Will the recent negative trend continue leading up to its next earnings release, or is Transocean due for a breakout? Before we dive into how investors and analysts have reacted as of late, let's take a quick look at the most recent earnings report in order to get a better handle on the important drivers.

Transocean Posts Wider-Than-Expected Q3 Loss, Revenues Miss Mark

Transocean reported an adjusted net loss of 19 cents per share for third-quarter 2021, wider than the Zacks Consensus Estimate of a loss of 16 cents and the year-ago period’s loss of 11 cents. This underperformance reflects lower utilization.

The offshore drilling powerhouse’s total revenues of $626 million fell short of the Zacks Consensus Estimate of $655 million. Also, the top line fell 19% from the year-earlier figure of $773 million.

Segmental Revenue Break-Up

Transocean’s Ultra-deepwater floaters contributed to 68.4% of the total contract drilling revenues while Harsh Environment floaters accounted for the remainder. In third-quarter 2021, revenues from Ultra-deepwater and Harsh Environment floaters totaled $428 million and $198 million, respectively, compared with the corresponding year-ago quarter’s reported figures of $490 million and $283 million.

Revenue efficiency was 98.1%, higher than 98% reported sequentially and higher than the year-ago value of 97%.

Dayrates and Utilization

Average dayrates in the quarter rose to $367,100 from the year-ago level of $343,500. The company witnessed strong year-over-year average revenues per day from Harsh Environment floaters and Ultra-deepwater floaters. Overall, fleet utilization was 53% in the quarter, down from the prior-year period’s utilization rate of 65%.


Transocean’s backlog record of $7.1 billion for October reflects a decline of $1.1 billion from the year-ago figure.

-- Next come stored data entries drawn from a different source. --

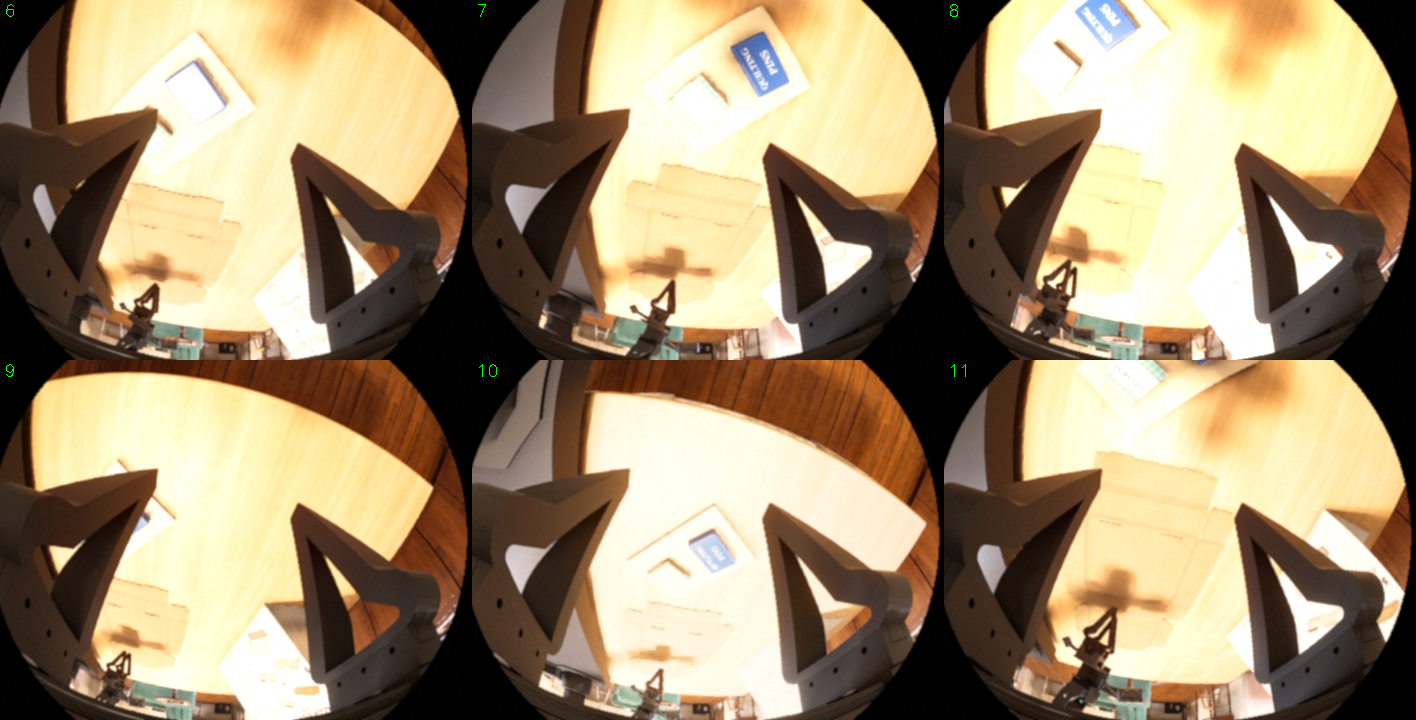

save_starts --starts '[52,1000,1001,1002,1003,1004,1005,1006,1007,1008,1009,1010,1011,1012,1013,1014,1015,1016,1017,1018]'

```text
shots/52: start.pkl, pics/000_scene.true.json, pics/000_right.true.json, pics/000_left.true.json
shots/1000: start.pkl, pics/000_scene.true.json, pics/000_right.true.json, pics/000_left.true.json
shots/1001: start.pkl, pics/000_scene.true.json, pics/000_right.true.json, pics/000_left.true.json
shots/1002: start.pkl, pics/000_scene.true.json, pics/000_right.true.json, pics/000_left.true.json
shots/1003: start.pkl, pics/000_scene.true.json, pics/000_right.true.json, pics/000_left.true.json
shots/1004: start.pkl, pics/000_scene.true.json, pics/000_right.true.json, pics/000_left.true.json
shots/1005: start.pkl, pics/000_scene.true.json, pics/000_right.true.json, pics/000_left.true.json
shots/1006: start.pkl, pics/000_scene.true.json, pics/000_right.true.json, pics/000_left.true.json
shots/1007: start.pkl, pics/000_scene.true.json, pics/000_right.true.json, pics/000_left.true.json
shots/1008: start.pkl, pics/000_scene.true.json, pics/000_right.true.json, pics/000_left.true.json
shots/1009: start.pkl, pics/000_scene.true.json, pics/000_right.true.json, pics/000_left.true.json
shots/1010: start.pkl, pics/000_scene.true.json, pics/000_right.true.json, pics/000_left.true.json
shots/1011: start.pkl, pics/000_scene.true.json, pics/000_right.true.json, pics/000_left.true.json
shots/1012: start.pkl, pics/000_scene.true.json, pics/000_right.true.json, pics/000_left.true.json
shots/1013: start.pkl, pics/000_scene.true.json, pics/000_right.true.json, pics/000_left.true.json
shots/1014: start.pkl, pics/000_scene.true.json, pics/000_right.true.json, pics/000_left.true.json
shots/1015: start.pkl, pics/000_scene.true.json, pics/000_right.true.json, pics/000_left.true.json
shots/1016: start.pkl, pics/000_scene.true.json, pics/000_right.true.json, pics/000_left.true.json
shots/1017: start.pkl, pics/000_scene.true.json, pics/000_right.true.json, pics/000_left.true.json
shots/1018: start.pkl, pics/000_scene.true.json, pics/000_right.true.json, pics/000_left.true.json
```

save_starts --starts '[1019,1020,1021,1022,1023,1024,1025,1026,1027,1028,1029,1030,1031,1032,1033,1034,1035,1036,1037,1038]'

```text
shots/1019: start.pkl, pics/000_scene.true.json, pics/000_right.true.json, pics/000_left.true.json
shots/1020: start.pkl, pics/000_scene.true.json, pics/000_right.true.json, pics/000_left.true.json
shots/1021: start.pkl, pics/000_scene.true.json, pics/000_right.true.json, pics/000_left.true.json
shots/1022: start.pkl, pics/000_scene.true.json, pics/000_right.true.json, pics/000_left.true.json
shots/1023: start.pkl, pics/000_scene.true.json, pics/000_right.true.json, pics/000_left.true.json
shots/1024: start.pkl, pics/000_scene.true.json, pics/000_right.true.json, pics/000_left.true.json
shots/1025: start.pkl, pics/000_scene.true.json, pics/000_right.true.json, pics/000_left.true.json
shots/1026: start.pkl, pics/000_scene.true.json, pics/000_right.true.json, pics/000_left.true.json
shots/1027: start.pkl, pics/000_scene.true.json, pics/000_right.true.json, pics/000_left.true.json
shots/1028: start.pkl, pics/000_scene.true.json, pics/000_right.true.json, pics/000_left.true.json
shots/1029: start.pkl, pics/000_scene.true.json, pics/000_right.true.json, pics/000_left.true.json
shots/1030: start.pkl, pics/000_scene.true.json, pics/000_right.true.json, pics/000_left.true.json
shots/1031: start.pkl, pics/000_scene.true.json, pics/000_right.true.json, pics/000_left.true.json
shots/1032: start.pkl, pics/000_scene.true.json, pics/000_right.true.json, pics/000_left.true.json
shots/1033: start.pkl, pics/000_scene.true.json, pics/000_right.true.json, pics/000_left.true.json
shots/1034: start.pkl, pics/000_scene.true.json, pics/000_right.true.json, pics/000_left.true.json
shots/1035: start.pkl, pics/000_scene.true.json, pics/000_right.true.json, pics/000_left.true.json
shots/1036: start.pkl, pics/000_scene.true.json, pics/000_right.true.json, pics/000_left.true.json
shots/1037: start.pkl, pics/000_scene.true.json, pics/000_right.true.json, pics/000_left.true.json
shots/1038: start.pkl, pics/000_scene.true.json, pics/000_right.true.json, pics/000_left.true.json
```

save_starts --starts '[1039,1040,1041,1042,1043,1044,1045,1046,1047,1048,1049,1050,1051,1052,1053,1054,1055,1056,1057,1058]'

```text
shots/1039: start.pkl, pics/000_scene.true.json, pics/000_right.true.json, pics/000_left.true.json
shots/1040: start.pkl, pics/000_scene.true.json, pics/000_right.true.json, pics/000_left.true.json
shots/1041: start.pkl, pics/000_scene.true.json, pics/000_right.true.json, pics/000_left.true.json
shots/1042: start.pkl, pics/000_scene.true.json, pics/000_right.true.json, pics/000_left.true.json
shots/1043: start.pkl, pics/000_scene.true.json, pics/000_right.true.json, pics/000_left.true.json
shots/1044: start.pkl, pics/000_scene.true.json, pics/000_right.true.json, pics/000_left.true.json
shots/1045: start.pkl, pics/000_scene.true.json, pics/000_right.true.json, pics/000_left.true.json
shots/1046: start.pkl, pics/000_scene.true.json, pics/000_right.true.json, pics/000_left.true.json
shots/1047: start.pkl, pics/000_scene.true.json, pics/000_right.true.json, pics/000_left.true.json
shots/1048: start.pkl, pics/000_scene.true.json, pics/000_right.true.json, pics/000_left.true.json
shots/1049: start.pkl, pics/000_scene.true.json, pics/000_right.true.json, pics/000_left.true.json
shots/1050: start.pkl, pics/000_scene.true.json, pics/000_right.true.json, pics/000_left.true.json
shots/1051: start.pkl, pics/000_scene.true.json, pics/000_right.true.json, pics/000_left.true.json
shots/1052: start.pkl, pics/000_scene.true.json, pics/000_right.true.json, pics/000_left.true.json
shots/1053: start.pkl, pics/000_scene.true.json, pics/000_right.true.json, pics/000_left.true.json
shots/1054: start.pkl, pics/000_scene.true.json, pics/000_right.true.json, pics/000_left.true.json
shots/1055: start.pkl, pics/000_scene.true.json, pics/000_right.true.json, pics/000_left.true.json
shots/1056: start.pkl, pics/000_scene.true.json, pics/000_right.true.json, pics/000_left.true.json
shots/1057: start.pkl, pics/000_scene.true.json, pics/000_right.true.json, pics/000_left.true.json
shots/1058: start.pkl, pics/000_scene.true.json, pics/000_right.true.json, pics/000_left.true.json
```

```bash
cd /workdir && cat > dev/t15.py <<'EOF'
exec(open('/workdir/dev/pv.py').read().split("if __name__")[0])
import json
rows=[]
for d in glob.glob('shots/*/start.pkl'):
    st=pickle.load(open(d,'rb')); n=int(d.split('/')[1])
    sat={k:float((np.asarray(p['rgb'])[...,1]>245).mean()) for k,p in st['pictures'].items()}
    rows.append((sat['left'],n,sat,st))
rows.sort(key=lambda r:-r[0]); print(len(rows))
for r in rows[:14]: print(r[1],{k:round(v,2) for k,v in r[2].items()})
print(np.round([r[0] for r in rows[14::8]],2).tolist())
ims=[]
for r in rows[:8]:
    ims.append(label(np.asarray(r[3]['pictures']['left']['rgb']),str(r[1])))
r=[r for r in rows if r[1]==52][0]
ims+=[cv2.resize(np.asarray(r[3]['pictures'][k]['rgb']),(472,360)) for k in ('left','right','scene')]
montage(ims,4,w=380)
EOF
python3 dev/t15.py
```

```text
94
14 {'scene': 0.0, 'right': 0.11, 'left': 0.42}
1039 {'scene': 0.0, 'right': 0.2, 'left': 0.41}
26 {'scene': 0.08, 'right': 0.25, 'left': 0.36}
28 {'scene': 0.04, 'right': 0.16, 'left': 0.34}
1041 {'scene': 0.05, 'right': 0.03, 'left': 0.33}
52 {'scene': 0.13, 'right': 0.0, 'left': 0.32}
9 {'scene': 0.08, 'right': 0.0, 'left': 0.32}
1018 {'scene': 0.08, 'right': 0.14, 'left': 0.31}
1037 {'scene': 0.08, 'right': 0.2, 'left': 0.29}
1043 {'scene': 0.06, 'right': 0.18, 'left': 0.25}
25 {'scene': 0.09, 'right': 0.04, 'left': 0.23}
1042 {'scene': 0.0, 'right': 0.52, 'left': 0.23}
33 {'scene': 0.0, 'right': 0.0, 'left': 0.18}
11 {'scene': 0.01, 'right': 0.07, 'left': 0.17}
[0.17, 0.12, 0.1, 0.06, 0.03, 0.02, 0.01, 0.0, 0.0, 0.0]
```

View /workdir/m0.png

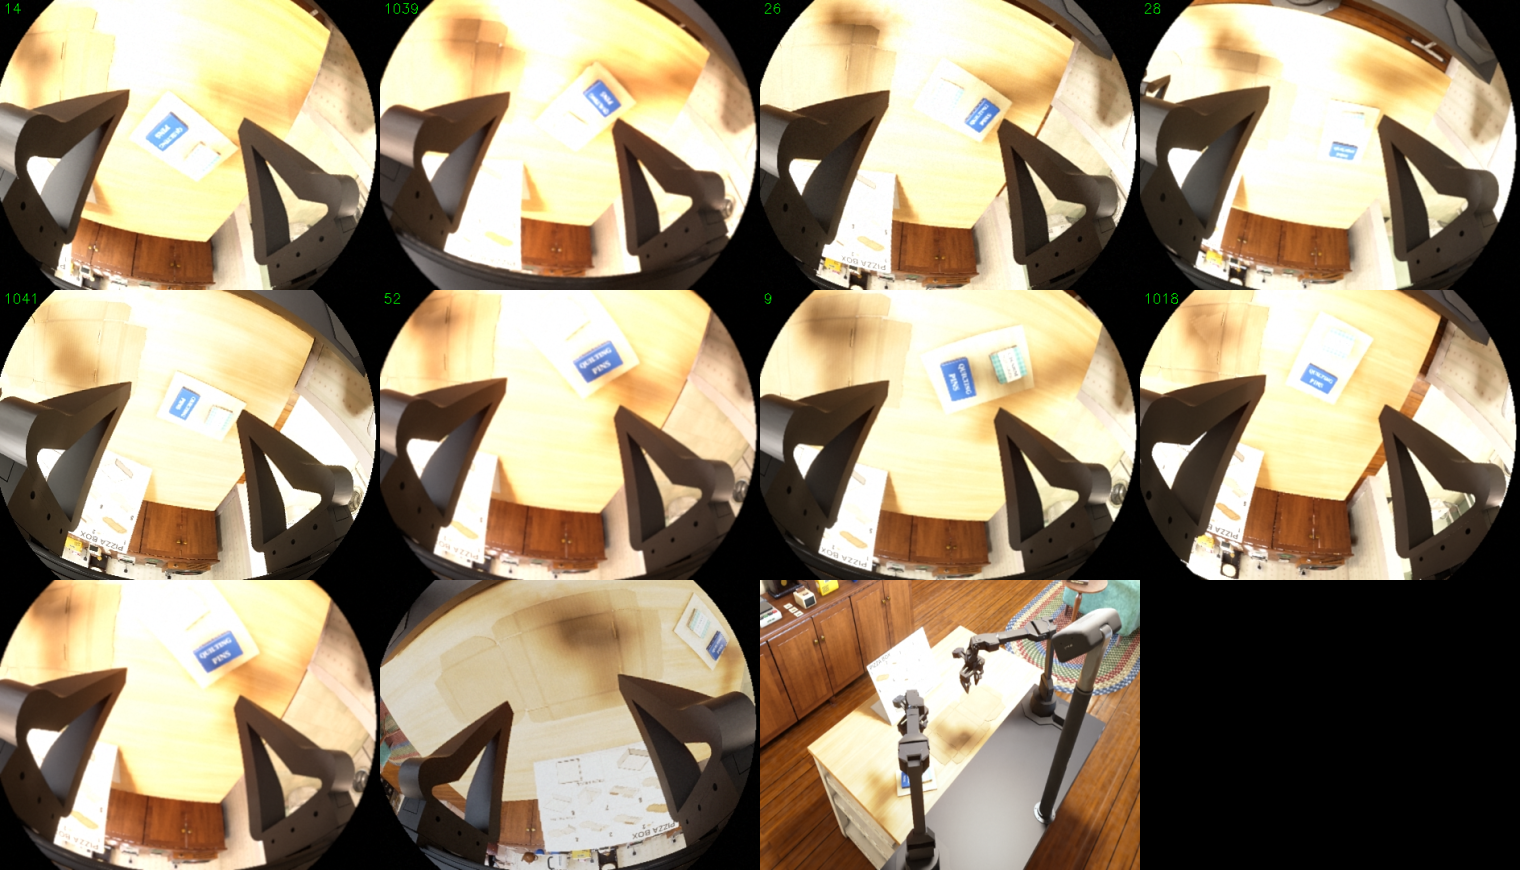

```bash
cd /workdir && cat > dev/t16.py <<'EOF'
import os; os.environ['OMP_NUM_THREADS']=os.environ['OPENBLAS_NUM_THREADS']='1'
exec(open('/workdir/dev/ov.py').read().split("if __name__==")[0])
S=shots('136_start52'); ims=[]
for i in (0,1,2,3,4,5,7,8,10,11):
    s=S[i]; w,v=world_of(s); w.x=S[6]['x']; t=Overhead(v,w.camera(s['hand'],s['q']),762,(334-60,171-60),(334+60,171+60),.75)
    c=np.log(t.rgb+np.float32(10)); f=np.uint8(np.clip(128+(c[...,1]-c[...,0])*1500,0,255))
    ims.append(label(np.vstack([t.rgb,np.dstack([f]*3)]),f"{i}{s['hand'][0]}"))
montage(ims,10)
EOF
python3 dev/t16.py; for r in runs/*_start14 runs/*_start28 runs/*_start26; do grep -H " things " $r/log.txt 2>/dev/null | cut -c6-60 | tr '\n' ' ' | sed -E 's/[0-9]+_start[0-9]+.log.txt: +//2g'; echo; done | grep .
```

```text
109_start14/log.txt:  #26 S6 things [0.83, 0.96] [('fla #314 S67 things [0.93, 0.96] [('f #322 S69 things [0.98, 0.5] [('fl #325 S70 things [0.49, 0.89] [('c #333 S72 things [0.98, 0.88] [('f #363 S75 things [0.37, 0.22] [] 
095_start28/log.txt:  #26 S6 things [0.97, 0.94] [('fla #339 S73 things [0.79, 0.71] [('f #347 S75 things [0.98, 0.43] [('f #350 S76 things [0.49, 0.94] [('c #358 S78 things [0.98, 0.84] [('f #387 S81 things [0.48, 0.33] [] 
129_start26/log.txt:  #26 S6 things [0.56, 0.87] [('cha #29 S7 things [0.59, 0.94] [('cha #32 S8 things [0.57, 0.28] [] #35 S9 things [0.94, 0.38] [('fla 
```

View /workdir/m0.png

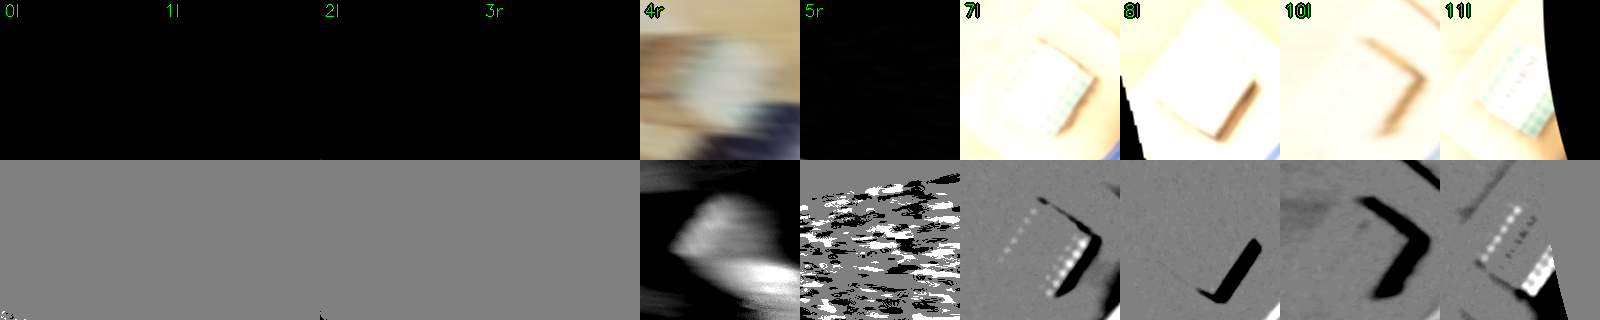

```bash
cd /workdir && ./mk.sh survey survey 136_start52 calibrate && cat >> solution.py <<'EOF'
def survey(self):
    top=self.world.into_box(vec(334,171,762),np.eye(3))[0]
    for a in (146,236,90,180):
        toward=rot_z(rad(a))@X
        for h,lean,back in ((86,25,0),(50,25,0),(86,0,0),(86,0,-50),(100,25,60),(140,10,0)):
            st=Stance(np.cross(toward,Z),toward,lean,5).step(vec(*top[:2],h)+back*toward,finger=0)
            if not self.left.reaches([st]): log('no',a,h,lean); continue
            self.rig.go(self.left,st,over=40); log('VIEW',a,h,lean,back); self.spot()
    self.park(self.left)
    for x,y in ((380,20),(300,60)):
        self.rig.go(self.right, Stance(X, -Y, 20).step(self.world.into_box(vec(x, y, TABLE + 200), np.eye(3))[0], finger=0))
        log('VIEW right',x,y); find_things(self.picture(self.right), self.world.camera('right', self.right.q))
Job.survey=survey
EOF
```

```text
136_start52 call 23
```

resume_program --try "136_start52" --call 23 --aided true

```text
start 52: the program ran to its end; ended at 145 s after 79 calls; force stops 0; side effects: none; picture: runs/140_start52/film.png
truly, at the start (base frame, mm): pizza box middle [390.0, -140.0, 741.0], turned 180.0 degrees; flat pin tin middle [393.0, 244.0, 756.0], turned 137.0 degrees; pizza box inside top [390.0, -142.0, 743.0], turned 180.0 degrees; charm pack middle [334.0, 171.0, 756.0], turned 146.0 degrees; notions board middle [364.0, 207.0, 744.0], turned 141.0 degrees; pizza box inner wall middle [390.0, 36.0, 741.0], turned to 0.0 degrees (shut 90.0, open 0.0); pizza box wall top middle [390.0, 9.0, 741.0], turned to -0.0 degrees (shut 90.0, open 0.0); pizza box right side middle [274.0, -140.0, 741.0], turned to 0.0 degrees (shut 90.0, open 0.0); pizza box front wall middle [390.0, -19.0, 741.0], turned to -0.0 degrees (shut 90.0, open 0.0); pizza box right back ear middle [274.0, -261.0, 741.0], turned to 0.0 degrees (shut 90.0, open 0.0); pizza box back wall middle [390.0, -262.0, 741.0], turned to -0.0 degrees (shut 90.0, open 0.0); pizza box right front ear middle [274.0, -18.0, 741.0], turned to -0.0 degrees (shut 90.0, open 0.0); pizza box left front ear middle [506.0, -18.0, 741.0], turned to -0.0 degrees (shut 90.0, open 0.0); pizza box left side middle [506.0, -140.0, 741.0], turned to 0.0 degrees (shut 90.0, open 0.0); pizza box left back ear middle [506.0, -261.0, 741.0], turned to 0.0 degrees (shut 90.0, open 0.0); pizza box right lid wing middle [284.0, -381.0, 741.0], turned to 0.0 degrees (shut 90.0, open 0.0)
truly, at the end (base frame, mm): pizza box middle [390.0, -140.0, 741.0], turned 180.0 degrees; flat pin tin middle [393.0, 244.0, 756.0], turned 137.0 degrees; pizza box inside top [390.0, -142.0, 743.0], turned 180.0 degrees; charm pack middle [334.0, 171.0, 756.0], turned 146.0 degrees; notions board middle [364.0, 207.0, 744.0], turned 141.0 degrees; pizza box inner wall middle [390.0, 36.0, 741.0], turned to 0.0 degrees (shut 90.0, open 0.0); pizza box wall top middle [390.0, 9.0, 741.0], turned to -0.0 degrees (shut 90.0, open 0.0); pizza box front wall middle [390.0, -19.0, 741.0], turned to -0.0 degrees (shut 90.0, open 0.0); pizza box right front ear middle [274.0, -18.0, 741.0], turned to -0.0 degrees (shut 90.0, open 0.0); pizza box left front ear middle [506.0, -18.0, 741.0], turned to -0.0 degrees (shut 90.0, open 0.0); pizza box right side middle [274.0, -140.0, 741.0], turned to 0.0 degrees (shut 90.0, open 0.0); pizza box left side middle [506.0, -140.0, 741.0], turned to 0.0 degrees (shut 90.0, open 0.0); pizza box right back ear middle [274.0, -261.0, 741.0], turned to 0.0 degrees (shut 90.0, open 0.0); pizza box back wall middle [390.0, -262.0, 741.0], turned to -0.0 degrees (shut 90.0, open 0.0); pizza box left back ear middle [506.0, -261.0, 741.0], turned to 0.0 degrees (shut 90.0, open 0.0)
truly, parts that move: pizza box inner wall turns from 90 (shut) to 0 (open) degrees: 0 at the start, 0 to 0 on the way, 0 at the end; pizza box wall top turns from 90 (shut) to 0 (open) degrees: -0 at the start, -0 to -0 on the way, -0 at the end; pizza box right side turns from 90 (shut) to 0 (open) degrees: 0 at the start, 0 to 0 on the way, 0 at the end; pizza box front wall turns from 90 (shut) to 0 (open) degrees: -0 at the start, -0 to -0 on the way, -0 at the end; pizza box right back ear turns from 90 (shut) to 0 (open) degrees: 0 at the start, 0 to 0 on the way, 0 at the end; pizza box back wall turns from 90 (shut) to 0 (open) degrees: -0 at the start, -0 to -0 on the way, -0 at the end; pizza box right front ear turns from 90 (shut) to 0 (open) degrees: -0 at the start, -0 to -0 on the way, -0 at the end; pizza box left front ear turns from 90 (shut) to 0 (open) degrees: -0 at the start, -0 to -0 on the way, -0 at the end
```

Costs, Capex & Balance Sheet

Operating and maintenance costs decreased to $398 million from $470 million a year ago. The company spent $37 million on capital investment in the third quarter. Cash provided by operating activities totaled $141 million. The company had cash and cash equivalents worth $900 million as of Sep 30, 2021. Long-term debt was $6.77 billion with debt-to-capitalization of 37.6% as of the same date, declining from the sequential quarter’s 38.2%.


For the fourth quarter of 2021, this offshore drilling contractor expects adjusted contract drilling revenues of $670 million, indicating a decline from the sequentially reported figure of $683 million. It expects fourth-quarter operations and maintenance expenses of $403 million. Its G&A expenses are expected to be $46 million while capital expenditure including capitalized interest is estimated to be $96 million.

How Have Estimates Been Moving Since Then?

It turns out, estimates review have trended upward during the past month. The consensus estimate has shifted 36.23% due to these changes.

VGM Scores

At this time, Transocean has a poor Growth Score of F, however its Momentum Score is doing a lot better with a B. Charting a somewhat similar path, the stock was allocated a grade of A on the value side, putting it in the top 20% for this investment strategy.

Overall, the stock has an aggregate VGM Score of B. If you aren't focused on one strategy, this score is the one you should be interested in.


Estimates have been trending upward for the stock, and the magnitude of these revisions looks promising. Notably, Transocean has a Zacks Rank #3 (Hold). We expect an in-line return from the stock in the next few months.